Second, I completely agree with Claus in his comment here that my "First Class Patterns" paper is definitely related to, and not orthogonal to view patterns: The "big idea" of my paper was to stop the growing complexity of the pattern-language of Haskell. The idea was to use the abstraction capabilities of the language along with some simple syntactic sugar to give us 'pattern omnipotence'. However, my approach could be seen as orthogonal in that I did not propose to change Haskell patterns. Instead, I suggested some additional syntax that could serve as a replacement for complicated uses of patterns. Strangely, for other reasons, I'm planning, within a week or so, to start implementing the "pattern-binder" syntax I discussed in the paper (either in GHC or as a pre-processor). - Mark Claus Reinke wrote:
3 what you call first class abstractions are not entirely orthogonal to view patterns. taking Tullsen's and my own proposal as examples:
- the way patterns and alternatives are handled needs to fit together. that doesn't seem to be a problem since your and our proposals agree on using what I call a monadic data parsing framework (using a MonadPlus such as Maybe to handle pattern match failure and alternatives)
- all three proposals have discussed how to handle patterns as well. For Tullsen, that is central to his proposal, for me, it was only one of the more advanced examples because I wanted to focus on match alternatives first.
Tullsen first builds his pattern combinators, then outlines a point-free style that avoids the need for pattern variables althogether but does not seem to scale well, then suggests syntactic sugar for translating patterns with variables into applications of his combinators. So that last part is closely related to, if different from, your proposal.
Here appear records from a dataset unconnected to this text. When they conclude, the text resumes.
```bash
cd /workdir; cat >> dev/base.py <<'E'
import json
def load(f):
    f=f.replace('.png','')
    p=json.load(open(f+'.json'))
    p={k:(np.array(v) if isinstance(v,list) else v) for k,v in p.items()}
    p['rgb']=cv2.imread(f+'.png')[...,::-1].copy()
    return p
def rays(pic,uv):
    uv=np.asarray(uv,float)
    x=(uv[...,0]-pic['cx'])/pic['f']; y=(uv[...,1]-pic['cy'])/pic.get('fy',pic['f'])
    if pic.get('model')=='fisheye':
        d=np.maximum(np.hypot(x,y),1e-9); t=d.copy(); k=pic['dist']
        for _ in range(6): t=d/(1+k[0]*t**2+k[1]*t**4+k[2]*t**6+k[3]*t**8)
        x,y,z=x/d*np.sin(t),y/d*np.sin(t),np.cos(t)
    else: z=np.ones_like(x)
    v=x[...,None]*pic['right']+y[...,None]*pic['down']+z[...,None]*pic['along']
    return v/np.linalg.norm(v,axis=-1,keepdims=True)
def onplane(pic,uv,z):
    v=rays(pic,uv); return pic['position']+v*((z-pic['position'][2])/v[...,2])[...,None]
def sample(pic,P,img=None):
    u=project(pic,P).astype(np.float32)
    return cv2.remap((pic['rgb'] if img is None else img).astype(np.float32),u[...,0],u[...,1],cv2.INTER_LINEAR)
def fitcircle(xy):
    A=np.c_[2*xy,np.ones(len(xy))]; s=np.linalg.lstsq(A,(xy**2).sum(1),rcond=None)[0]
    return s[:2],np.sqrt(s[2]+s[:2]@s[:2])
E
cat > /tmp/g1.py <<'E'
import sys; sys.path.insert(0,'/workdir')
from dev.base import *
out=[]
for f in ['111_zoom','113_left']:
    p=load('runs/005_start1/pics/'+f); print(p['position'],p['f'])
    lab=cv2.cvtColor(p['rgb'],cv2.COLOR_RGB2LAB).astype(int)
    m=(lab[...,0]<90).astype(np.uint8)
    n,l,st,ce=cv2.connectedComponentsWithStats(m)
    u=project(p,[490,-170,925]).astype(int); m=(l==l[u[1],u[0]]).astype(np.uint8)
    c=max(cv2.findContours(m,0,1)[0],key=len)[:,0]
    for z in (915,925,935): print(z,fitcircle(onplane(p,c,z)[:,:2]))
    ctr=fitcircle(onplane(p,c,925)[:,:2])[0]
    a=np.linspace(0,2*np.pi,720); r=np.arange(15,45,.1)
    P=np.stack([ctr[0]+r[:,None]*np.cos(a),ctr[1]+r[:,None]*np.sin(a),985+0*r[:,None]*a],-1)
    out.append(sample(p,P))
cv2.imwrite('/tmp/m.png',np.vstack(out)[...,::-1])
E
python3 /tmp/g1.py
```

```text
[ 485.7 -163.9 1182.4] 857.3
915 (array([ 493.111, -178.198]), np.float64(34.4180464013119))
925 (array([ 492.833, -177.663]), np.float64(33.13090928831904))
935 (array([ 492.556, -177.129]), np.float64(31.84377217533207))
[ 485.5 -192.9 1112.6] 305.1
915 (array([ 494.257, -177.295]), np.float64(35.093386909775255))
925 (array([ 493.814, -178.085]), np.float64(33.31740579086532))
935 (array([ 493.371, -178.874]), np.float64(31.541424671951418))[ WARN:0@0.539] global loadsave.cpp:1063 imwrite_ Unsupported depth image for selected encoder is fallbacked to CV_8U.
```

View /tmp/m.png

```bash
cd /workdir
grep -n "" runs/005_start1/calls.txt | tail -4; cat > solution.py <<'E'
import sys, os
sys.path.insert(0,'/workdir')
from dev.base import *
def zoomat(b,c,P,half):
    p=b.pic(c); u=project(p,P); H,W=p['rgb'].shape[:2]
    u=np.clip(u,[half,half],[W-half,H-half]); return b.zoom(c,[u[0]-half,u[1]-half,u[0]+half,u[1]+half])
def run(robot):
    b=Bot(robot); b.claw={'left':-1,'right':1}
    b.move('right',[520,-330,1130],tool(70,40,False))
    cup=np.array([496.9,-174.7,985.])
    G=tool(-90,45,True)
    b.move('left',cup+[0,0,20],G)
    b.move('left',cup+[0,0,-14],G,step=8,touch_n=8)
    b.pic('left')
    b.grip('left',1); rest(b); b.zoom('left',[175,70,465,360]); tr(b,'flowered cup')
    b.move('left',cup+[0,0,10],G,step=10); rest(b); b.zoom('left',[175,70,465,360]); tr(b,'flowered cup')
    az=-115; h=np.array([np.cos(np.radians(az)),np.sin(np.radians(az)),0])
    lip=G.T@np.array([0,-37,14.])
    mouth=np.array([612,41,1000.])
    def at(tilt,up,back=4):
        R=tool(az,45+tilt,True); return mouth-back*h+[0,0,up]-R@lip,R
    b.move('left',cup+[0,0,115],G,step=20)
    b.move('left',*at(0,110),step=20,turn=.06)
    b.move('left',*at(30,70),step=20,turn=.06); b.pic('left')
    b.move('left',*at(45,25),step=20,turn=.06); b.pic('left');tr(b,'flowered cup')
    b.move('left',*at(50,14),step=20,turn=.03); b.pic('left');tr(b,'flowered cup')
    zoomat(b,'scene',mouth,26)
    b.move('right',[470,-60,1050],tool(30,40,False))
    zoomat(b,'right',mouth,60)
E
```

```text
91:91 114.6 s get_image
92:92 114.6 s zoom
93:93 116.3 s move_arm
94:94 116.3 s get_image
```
In my example, I build up patterns from de-constructors (which use tests and selectors), so that a cons pattern takes a head pattern and a tail pattern as parameters and applies them to the head and tail if it is applied to a non-empty list. To handle variables, I use an old trick from the early functional logic languages, namely that logic variables can be passed unbound, then bound to values later, just what we need for pattern variables. Since Haskell doesn't have logic variables, I have to simulate them, which is the only awkward bit of the example: http://www.haskell.org/pipermail/haskell-prime/2006-November/ 001915.html
as long as Haskell doesn't support logic variables, some syntactic sugar for variables in nested patterns, such as Tullsen's or your's, is probably inevitable.
| First, I'm not clear what Simon meant by "first class abstractions" | in this comment | | > Several proposals suggest first class abstractions rather that | > first-class patterns. Here are the ones I know of ... Sorry to have been un-clear. By a "first class abstraction" I mean a value of type something -> something with a syntax something like \ pattern -> body The abstraction includes both the pattern and the result. In contrast, view patterns tackle only the syntax of patterns; the pattern of a first-class abstraction. I'll update the wiki A first-class *pattern*, on the other hand, really ought to be something like (a,b), where a and b are *binders*. This is what Barry Jay means by a first-class pattern in his very interesting work (which I should reference from the wiki). See "The Patten Calculus" http://www-staff.it.uts.edu.au/~cbj/Publications/chronological.html Still, I think it's likely that I'm exaggerating, and that view patterns and first-class abstractions are tied up together somehow. But I don't grok exactly how. Simon
Strangely, for other reasons, I'm planning, within a week or so, to start implementing the "pattern-binder" syntax I discussed in the paper (either in GHC or as a pre-processor).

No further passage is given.